Under some circumstances, the team claims the new algorithm can result in a tenfold increase in speed.
The Fourier transform is a method for representing an irregular signal, such as the voltage fluctuations in the wire that connects an mp3 player to a loudspeaker, as a combination of pure frequencies. It's universal in signal processing but can also be used for applications such as the compression of images and audio files. The Fourier transform is so prevalent due to the FFT algorithm which makes it possible to calculate Fourier transforms dynamically. However, the MIT researchers believe they have found an even faster algorithm.
Like the FFT, the algorithm works on digital signals. It takes a digital signal containing a certain number of analogue signal samples and expresses it as the 'weighted' sum of an equivalent number of frequencies. 'Weighted' means that some of the frequencies count more toward the total than others, while many may have such low weights that they can be safely disregarded.
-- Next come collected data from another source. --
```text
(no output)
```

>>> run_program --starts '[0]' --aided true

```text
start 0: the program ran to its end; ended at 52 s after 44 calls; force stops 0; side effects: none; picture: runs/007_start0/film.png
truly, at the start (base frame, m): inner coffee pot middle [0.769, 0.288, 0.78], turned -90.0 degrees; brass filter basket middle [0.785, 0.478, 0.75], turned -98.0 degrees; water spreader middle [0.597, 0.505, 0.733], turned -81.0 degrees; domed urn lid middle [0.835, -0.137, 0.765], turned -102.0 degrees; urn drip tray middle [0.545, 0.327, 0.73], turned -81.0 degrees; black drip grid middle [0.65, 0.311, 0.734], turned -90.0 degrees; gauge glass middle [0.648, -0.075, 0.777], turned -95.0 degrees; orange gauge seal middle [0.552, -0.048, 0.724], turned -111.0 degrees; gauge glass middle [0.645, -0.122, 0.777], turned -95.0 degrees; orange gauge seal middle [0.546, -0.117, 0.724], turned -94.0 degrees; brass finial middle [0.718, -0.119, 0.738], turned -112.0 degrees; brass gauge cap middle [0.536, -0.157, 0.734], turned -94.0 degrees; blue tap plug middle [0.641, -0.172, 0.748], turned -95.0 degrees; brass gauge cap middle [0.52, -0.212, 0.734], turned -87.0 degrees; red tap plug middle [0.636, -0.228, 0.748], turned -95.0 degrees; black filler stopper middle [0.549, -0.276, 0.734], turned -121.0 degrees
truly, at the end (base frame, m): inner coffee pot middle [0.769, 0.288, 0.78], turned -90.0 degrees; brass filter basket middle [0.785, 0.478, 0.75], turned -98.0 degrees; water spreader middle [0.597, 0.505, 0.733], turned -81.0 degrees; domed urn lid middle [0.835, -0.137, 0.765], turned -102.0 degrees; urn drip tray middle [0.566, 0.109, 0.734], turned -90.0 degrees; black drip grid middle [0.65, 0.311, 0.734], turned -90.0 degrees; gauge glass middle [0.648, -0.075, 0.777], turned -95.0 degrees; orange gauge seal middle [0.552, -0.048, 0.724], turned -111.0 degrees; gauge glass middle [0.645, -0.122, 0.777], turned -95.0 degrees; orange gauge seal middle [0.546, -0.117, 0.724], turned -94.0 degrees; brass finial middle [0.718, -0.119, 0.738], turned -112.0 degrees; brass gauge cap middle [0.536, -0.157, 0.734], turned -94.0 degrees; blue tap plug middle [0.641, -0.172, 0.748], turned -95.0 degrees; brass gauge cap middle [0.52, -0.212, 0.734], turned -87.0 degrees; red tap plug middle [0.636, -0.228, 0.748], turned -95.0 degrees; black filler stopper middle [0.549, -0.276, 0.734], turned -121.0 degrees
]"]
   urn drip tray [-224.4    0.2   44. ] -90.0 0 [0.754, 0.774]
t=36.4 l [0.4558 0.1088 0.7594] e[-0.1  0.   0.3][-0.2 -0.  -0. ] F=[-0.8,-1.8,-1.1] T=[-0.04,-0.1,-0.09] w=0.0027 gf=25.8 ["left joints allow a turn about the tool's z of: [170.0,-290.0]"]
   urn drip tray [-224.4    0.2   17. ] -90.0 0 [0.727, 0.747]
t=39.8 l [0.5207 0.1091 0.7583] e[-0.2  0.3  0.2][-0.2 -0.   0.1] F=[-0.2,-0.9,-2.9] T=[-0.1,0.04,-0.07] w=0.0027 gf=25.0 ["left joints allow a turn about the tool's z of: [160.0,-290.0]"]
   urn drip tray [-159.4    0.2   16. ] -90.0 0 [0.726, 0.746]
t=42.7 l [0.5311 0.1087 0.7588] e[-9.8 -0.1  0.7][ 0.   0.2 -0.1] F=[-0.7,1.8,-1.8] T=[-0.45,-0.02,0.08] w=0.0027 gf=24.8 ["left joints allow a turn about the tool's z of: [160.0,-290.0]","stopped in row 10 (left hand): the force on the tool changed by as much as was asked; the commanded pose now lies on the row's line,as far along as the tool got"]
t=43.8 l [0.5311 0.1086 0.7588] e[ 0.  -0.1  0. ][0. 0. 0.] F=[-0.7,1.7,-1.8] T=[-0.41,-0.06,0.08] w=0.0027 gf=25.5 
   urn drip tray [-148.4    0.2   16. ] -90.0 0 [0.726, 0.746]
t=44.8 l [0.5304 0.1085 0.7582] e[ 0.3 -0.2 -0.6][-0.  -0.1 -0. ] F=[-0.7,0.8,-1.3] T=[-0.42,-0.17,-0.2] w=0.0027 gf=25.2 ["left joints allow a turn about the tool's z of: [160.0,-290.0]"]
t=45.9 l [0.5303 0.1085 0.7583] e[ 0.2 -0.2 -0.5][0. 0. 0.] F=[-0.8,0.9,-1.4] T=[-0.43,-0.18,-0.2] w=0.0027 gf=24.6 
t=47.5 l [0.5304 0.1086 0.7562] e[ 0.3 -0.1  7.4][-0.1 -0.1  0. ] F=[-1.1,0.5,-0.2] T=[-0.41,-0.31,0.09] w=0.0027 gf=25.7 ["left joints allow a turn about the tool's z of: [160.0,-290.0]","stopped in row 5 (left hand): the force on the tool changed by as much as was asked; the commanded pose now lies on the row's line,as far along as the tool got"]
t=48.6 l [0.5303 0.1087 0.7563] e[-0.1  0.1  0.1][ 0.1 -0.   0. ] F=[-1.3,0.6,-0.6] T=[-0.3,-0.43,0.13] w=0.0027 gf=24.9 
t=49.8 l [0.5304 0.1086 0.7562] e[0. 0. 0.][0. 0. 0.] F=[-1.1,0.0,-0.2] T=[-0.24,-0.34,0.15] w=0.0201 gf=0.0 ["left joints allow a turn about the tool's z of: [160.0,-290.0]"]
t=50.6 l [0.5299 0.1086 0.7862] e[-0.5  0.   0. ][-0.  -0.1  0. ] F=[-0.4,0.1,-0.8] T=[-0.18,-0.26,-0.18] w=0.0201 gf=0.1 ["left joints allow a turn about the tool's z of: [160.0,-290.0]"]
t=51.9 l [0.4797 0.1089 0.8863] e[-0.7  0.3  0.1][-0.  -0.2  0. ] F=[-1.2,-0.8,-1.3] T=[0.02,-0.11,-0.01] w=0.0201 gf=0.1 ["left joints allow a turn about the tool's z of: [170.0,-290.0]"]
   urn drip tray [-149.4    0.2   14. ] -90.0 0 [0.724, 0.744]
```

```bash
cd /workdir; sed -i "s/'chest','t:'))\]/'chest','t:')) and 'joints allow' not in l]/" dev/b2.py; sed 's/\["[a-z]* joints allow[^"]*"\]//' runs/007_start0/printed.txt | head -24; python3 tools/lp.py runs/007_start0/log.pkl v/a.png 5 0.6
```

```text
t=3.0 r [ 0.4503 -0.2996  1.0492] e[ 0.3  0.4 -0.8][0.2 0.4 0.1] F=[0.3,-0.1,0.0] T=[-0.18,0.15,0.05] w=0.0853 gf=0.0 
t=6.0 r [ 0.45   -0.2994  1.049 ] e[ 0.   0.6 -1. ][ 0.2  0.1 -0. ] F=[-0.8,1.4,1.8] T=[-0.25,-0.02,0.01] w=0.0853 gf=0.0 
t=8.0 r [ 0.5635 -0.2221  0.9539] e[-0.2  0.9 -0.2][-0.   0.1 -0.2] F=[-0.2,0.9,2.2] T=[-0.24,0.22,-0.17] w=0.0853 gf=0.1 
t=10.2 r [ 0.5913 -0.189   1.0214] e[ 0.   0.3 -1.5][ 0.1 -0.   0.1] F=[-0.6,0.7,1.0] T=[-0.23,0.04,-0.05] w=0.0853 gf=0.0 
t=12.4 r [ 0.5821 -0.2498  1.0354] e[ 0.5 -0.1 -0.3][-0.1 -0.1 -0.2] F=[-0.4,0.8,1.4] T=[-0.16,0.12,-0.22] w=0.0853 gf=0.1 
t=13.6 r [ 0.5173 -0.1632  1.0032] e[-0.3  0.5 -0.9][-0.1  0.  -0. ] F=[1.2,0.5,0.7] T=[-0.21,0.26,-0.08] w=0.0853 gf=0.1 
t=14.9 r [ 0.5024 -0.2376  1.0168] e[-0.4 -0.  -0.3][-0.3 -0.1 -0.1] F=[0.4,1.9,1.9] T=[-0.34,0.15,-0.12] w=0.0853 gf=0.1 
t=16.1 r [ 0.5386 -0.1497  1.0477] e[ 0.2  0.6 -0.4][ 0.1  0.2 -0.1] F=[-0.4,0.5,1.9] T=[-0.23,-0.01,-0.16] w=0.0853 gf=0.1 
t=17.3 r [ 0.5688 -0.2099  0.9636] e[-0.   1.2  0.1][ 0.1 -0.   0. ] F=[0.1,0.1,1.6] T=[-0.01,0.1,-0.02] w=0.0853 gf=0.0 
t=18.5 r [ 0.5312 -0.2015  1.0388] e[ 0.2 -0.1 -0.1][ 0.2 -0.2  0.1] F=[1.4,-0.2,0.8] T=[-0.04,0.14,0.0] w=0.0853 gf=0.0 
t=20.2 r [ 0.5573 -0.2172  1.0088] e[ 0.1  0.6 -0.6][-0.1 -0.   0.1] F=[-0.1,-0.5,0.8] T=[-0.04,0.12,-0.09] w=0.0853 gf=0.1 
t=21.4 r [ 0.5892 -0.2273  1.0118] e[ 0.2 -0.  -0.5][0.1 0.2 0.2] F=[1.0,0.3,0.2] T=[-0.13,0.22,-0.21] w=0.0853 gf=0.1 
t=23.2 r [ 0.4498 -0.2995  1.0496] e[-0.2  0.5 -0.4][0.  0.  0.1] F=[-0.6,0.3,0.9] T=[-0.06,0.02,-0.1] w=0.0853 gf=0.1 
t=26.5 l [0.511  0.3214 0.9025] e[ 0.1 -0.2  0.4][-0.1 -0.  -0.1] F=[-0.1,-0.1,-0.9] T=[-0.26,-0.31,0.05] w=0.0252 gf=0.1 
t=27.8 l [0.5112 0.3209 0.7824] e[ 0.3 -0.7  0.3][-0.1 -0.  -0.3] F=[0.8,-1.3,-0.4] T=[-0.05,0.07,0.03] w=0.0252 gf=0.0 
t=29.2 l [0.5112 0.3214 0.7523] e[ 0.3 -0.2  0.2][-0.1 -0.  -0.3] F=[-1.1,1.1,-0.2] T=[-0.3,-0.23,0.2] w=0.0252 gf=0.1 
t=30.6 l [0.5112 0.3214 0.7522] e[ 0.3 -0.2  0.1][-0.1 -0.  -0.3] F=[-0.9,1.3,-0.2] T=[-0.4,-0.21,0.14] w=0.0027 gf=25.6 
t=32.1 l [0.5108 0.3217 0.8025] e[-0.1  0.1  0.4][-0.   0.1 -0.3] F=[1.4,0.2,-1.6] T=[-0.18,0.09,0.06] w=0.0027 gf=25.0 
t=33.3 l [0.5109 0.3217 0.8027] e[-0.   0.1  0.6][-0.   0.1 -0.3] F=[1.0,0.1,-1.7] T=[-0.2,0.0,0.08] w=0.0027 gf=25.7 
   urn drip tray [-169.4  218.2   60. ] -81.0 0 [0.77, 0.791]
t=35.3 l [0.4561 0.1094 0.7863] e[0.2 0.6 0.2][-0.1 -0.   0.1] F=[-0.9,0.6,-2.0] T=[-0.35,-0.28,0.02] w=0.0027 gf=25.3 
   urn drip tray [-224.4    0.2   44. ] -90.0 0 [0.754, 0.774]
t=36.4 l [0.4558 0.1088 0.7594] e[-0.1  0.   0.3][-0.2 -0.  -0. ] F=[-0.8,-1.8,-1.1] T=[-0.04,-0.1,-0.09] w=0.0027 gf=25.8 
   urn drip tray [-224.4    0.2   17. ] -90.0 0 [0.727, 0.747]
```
This is why the Fourier transform is useful for compression. The researchers note that an eight by eight block of pixels can be thought of as a 64 sample signal – the sum of 64 different frequencies – but add that studies show that on average 57 of those frequencies can be discarded with minimal loss of image quality.
Signals in which the Fourier transforms include a relatively small number of heavily weighted frequencies are called 'sparse' and the new algorithm determines the weights of a signal's most heavily weighted frequencies. The sparser the signal, the greater the speed up the algorithm can provide and, if the signal is sparse enough, the algorithm can simply sample it randomly rather than reading it in its entirety.
The new algorithm relies on two key ideas. The first is to divide a signal into narrower slices of bandwidth, sized so that a slice will generally contain only one frequency with a heavy weight. In signal processing, filters isolate particular frequencies but tend to have blurry boundaries. While one range of frequencies will pass through the filter more or less intact, the further the other frequencies outside that range, the more attenuated they are, until certain ones are filtered out almost perfectly.
According to the MIT team, the one frequency with a heavy weight is at the edge of the filter, however, it could end up so attenuated that it can't be identified. The researchers have found a computationally efficient way to combine filters so that they overlap, ensuring that no frequencies inside the target range will be unduly attenuated, but that the boundaries between slices of spectrum are still fairly sharp. Once a slice of spectrum has been isolated, it's necessary to identify the most heavily weighted frequency in the slice. This was achieved by repeatedly cutting the slice of spectrum into smaller pieces and keeping only those in which most of the signal power was concentrated. They are currently working on an even more efficient technique which borrows a signal processing strategy from 4G cellular networks. Frequencies are generally represented as 'up and down squiggles' but they can also be thought of as oscillations. By sampling the same slice of bandwidth at different times, the researchers claim they can determine where the dominant frequency is in its oscillatory cycle.
The team will present the new algorithm at the Association for Computing Machinery's Symposium on Discrete Algorithms this week.